The fragility of our existence stared at my face earlier this morning as I was hanging on the footboard of the viciously crowded Mumbai local. I almost slipped, but thanks to my luck and that angelic aunt that I’m here typing this and not, waiting to be another nugget in tomorrow’s newspaper. Posing as the protagonist of the sorry article on which everyone feels the pity, and then it is nothing but an archive to be forgotten.
The mental investment on the issue of over-crowded trains is so little, that there is no necessity to understand the problem or to care. This is because everything keeps going on non-stop until, it hits close to home. There are thousands of people travelling in the rush peak hour from north Mumbai to south, struggling in the compartment. It is an everyday gamble of life and death, the probability of the latter increasing as the population keeps increasing. It is nothing but a sheer competition of spaces. Those who win survive, while the others hang and hope not to die.
Is this the spirit of Mumbai, as they call it? The city is an infrastructural mess, but yet the financial crest. Is it a boon or a gain, I wonder. Due to the capability to generate and earn, it has successfully invited many people but it doesn’t have the capability to take in so many, and what is at risk? After every contingency, there is a quiet uproar till the problem is shoved into oblivion. Nothing is done, no efforts are made, even for mere closed-door compartments or increments in the number of trains.
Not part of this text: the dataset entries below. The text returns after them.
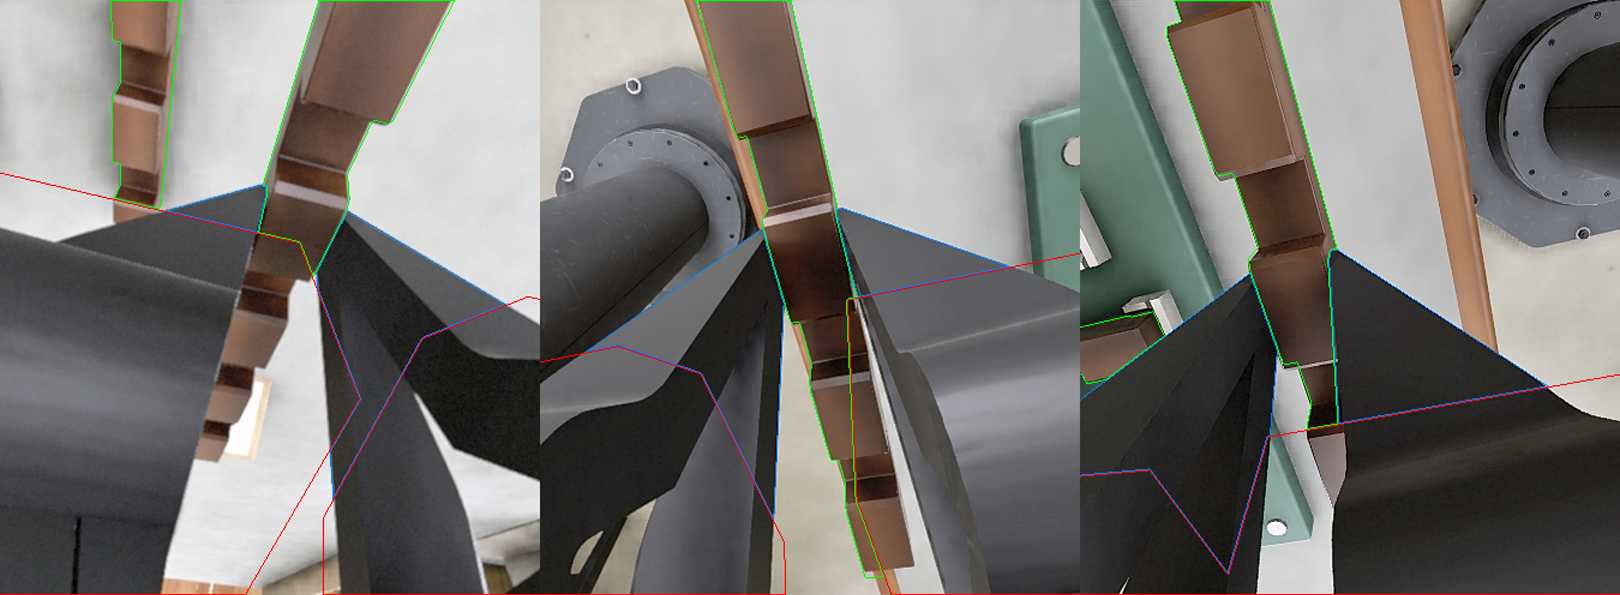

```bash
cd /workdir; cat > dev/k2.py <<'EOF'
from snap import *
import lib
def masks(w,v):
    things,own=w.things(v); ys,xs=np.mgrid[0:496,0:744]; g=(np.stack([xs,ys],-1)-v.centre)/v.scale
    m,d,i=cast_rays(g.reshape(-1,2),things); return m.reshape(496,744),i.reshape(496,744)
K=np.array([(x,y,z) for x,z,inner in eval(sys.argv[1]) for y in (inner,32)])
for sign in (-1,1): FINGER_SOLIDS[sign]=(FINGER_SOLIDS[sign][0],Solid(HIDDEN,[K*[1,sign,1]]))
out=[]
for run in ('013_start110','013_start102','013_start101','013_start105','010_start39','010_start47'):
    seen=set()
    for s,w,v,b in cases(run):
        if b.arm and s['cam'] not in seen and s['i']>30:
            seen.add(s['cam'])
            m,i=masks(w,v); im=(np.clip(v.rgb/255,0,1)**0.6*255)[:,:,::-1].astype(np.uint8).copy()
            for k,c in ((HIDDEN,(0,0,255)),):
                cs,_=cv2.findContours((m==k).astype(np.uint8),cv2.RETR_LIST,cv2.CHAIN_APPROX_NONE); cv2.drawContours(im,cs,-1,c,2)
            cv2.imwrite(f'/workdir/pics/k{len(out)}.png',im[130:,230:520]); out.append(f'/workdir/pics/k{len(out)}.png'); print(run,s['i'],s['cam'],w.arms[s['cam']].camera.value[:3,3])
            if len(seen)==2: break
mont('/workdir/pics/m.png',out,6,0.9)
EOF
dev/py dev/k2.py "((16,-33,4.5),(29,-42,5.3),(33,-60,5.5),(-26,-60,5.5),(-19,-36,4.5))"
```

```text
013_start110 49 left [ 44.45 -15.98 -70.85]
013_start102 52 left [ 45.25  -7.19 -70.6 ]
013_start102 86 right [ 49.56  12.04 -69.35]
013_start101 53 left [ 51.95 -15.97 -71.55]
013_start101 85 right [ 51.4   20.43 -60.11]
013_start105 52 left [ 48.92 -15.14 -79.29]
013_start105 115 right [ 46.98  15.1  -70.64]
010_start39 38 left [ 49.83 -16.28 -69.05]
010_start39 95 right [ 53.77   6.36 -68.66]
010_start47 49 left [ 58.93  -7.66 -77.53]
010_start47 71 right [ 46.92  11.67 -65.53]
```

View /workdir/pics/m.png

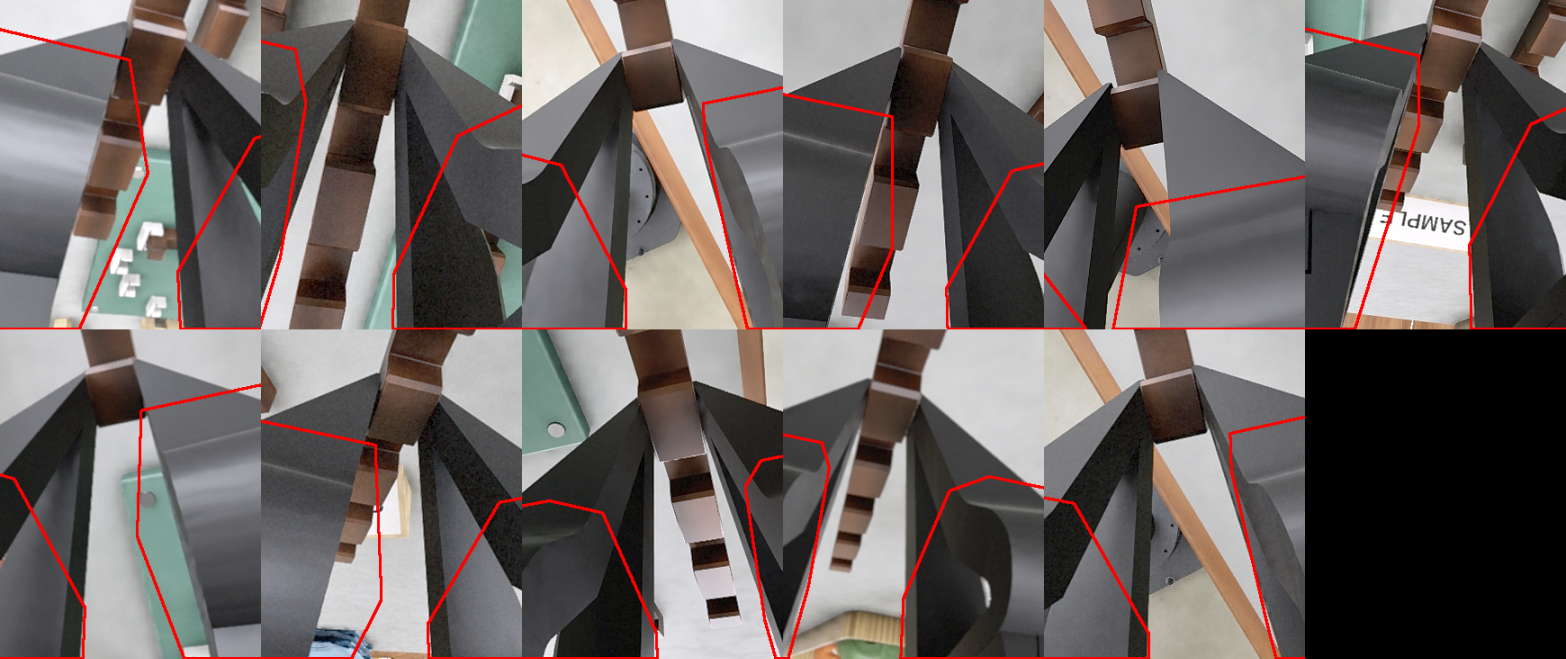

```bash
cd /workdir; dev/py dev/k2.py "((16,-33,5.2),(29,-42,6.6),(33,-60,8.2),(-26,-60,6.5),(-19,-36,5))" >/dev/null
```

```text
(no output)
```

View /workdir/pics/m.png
We all are here to end, that is a said fact, but if the end is in such a way it is a kind of murder happening due to mere negligence. It is something that can be prevented just by a little action, a little attention.
After that moment, all I could think was, I may have been irrational considering my priorities where I chose hanging on the train rather than missing many of them for an hour or two, but it certainly shouldn’t ought to the end. I thought of my mother’s hug that I got this morning and I felt that maybe it could be the last, or the conversation that I had with my best friend would be the last. It was scary, so scary. I can’t do anything of the problem as of now, except practising caution and writing to our sorry government, but I can certainly now cherish and appreciate my life much more.
This article was published in the newspaper too :p yay!